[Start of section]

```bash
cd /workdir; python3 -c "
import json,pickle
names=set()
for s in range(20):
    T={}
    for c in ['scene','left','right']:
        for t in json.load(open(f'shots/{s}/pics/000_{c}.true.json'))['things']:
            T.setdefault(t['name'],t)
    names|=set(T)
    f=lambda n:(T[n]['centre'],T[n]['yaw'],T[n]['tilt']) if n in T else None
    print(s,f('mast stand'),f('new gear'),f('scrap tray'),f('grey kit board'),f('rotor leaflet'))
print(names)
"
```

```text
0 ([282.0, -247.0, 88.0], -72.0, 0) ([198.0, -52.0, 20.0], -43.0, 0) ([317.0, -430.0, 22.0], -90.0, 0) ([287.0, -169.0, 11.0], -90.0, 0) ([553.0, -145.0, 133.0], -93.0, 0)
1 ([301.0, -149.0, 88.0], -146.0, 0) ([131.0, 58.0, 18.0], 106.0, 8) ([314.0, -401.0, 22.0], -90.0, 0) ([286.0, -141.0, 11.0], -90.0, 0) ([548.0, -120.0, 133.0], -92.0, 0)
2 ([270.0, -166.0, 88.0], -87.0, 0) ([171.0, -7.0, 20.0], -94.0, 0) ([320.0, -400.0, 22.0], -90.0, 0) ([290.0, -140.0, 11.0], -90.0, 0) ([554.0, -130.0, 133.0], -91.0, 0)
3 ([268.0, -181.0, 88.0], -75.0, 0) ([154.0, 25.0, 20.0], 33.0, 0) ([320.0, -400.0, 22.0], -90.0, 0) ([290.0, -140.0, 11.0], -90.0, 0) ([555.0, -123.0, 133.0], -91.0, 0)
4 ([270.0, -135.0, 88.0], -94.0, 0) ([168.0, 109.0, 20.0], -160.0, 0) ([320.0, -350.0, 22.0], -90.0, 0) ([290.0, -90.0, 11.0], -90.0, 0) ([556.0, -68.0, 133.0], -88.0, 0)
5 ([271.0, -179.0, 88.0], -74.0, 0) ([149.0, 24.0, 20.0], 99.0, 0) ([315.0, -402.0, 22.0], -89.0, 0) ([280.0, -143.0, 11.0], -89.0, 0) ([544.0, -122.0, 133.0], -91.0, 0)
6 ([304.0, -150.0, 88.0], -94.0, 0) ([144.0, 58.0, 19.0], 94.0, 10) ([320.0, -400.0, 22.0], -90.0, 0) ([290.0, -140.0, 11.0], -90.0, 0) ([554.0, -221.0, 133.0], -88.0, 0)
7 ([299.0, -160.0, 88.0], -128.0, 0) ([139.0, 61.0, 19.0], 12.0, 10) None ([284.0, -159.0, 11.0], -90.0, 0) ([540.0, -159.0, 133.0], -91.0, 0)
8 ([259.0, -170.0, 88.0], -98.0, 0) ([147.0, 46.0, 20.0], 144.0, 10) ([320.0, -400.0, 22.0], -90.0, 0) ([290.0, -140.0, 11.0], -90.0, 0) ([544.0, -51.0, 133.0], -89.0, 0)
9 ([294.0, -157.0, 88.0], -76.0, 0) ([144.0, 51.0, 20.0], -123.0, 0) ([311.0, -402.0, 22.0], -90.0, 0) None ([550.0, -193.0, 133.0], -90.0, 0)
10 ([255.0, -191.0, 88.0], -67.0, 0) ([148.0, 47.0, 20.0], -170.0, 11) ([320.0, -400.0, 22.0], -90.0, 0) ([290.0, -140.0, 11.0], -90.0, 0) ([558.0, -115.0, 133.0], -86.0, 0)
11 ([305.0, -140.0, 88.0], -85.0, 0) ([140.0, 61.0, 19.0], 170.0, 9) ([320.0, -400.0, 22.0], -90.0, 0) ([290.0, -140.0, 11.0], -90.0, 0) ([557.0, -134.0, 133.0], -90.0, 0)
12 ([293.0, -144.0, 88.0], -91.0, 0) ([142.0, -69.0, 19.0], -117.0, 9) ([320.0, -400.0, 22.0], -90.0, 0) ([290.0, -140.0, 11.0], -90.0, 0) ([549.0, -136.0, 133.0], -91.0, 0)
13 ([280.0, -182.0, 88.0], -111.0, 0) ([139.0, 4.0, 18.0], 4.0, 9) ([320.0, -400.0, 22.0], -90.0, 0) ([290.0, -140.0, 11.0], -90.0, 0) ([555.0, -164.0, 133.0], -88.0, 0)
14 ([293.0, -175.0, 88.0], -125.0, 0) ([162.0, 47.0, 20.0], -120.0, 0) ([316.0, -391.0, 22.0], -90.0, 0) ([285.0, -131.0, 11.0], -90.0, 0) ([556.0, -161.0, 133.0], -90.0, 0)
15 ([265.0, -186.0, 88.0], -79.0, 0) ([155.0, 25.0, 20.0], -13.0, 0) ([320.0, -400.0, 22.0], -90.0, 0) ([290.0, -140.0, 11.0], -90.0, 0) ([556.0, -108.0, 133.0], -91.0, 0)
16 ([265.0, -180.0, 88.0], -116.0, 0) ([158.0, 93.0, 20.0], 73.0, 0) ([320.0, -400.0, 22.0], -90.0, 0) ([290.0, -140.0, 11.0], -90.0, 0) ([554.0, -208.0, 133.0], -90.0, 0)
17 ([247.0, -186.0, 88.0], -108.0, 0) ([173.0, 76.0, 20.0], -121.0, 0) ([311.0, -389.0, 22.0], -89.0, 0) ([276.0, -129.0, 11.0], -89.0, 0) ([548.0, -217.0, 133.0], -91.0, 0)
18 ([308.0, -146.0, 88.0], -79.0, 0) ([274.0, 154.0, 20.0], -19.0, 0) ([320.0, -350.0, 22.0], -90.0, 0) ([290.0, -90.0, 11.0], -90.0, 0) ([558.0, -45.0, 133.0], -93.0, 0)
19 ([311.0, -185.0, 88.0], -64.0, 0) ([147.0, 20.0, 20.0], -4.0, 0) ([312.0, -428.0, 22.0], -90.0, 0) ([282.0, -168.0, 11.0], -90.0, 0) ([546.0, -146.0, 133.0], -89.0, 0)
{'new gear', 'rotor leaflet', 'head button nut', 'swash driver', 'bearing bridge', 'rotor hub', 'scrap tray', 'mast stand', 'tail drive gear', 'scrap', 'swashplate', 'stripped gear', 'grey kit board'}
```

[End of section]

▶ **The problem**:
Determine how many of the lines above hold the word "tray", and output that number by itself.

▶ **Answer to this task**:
2